- Born: 1 January 1954 Faisalabad, Pakistan
- Died: 26 May 2020 (aged 66) Faisalabad, Pakistan
- Occupations: Radio Pakistan Singer Pakistani television performer
- Years active: 1970s – 2017
- Known for: Semi-classical music singing Ghazal singing
- Awards: Pride of Performance award by the President of Pakistan in 2016 Superstar award by Radio Pakistan at its diamond jubilee event in 2022

= Ijaz Qaiser =

Pakistani singer (1954–2020)

Ejaz Qaiser or Ijaz Qaiser (1 January 1954 – 26 May 2020) was a Pakistani singer. He was known for singing Ghazals.

==Awards and recognition==
- On 23 March 2016, the President of Pakistan bestowed upon him the Pride of Performance award.
- Superstar award by Radio Pakistan at its diamond jubilee event in 2022.

==Career==
Qaiser was born on 1 January 1954 in Faisalabad, Punjab, Pakistan. He was trained in semi-classical music and ghazal singing by Ustad Akhtar Hussain Akhian. He first sang many of his ghazals that he is noted for, on Radio Pakistan in the 1970s and the 1980s.

Later, he used to make regular appearances on many Pakistani television channels in addition to holding public concerts.

==Popular ghazals==
- Muddetein Ho Gaeen Hain Chup Rehte, Sung by Ejaz Qaiser, poet: Mahshar Lakhnavi
- Tamannaon Mein Uljhaya Gaya Hoon, Sung by Ejaz Qaiser, poet: Shad Azimabadi
- Aankh Barsi Hay Teray Naam Peh Sawan Ki Tarah, Sung by Ejaz Qaiser, poet: Murtaza Birlas
- Ab Kay Hum Bicchray Tau Shaaed Kabhi Khawabon Mein Milein, Sung by Ijaz Qaiser, poet: Ahmad Faraz
- Ranjish Hee Sahi Dil Hee Dukhaanay Ke Liye Aa, Sung by Ijaz Qaiser, poet: Ahmad Faraz
- Ku Baku Phael Gaee Baat Meri Shanasai Ki, Sung by Ejaz Qaiser, poet: Parveen Shakir
- Pyar Bharay Duo Sharmeelay Nain, Sung by Ijaz Qaiser, poet: Khawaja Pervez (originally a film song from 1974 Pakistani film Chahat, music composed by Robin Ghosh)

He sang many ghazals already sung by Mehdi Hassan and Ghulam Ali.

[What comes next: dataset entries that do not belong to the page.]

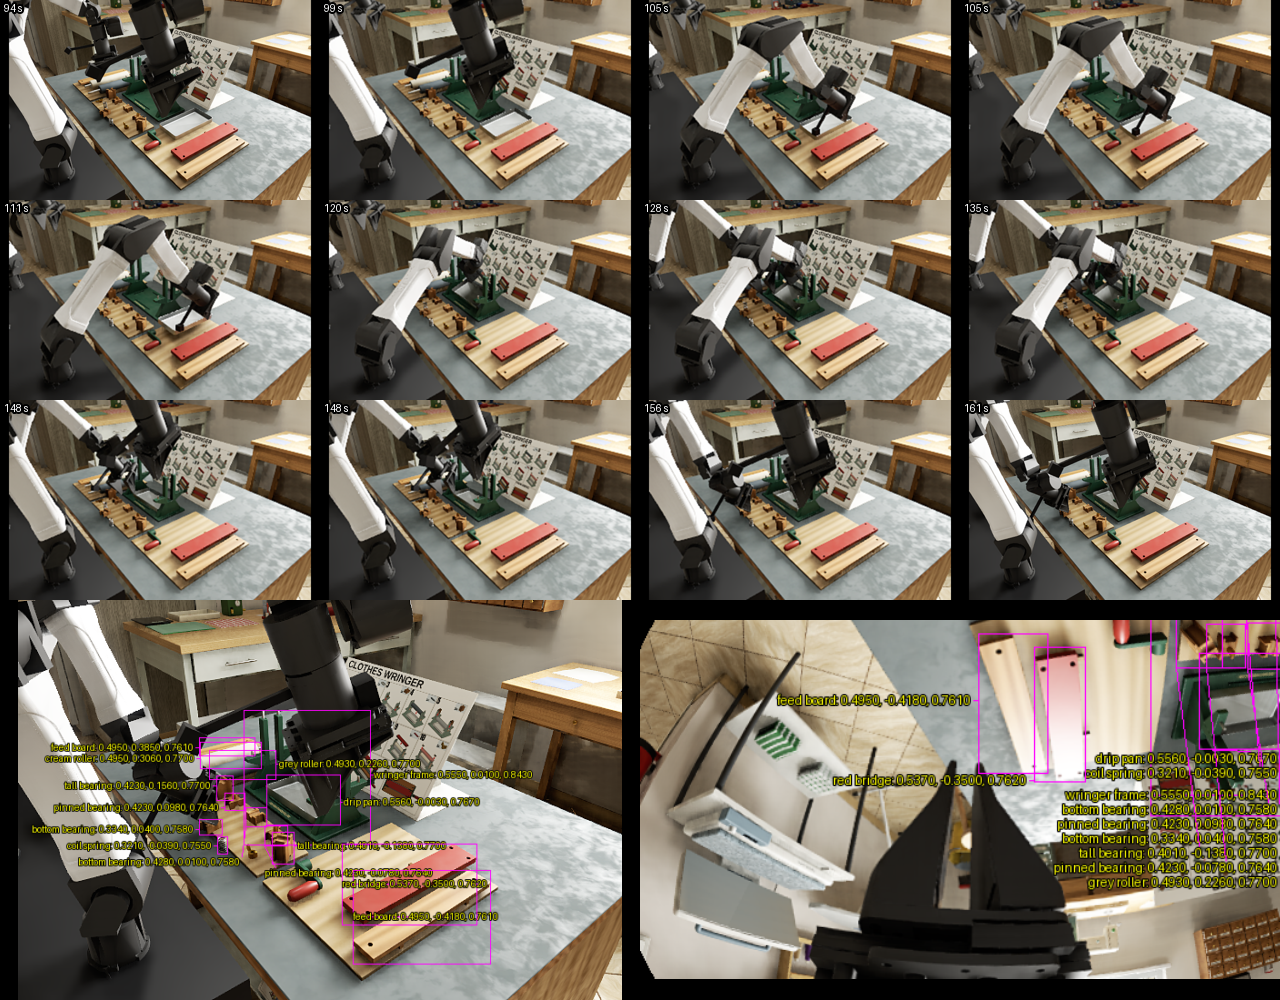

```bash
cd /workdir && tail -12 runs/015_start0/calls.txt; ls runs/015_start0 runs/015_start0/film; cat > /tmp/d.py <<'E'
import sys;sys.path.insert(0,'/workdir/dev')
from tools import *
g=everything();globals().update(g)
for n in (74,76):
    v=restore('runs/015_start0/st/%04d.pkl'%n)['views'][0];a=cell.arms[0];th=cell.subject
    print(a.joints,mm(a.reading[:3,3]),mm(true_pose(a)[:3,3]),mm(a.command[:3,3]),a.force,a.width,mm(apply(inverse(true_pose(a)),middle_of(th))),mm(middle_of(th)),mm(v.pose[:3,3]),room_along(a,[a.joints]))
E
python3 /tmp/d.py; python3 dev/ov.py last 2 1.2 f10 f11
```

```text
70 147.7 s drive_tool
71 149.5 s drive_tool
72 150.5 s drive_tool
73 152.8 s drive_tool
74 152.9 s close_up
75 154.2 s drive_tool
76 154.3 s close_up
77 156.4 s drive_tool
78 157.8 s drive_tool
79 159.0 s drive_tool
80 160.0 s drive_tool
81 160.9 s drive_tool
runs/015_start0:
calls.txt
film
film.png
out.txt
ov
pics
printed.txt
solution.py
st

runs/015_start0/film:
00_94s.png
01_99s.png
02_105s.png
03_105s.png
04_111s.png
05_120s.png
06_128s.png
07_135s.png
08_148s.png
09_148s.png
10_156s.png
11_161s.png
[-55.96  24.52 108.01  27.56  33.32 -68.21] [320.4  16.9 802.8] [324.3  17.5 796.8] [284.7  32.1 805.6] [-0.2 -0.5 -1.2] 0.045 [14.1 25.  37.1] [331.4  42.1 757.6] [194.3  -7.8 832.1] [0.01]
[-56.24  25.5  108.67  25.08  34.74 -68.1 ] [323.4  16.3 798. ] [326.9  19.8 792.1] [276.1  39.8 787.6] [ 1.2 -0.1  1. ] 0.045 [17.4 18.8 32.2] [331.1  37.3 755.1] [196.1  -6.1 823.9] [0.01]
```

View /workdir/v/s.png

Ijaz's approach to ghazal singing reminded many people of Mehdi Hassan's style of singing.

== Death ==
Ejaz Qaiser had been suffering from heart, kidney and lungs diseases. He had stopped singing a couple of years ago due to his illness. On 25 May 2020, he was hospitalized with cardiac arrest in Faisalabad, Pakistan. He is survived by his son Mumtaz Qaiser He died on 26 May 2020, at the age of 66. His funeral was held in Faisalabad, Pakistan.

Among the people attending his funeral ceremony, besides his family and relatives, were many other professional singers including singers Hasan Sadiq, Ali Sher and Amanat Ali who said that Ijaz Qaiser was his music teacher.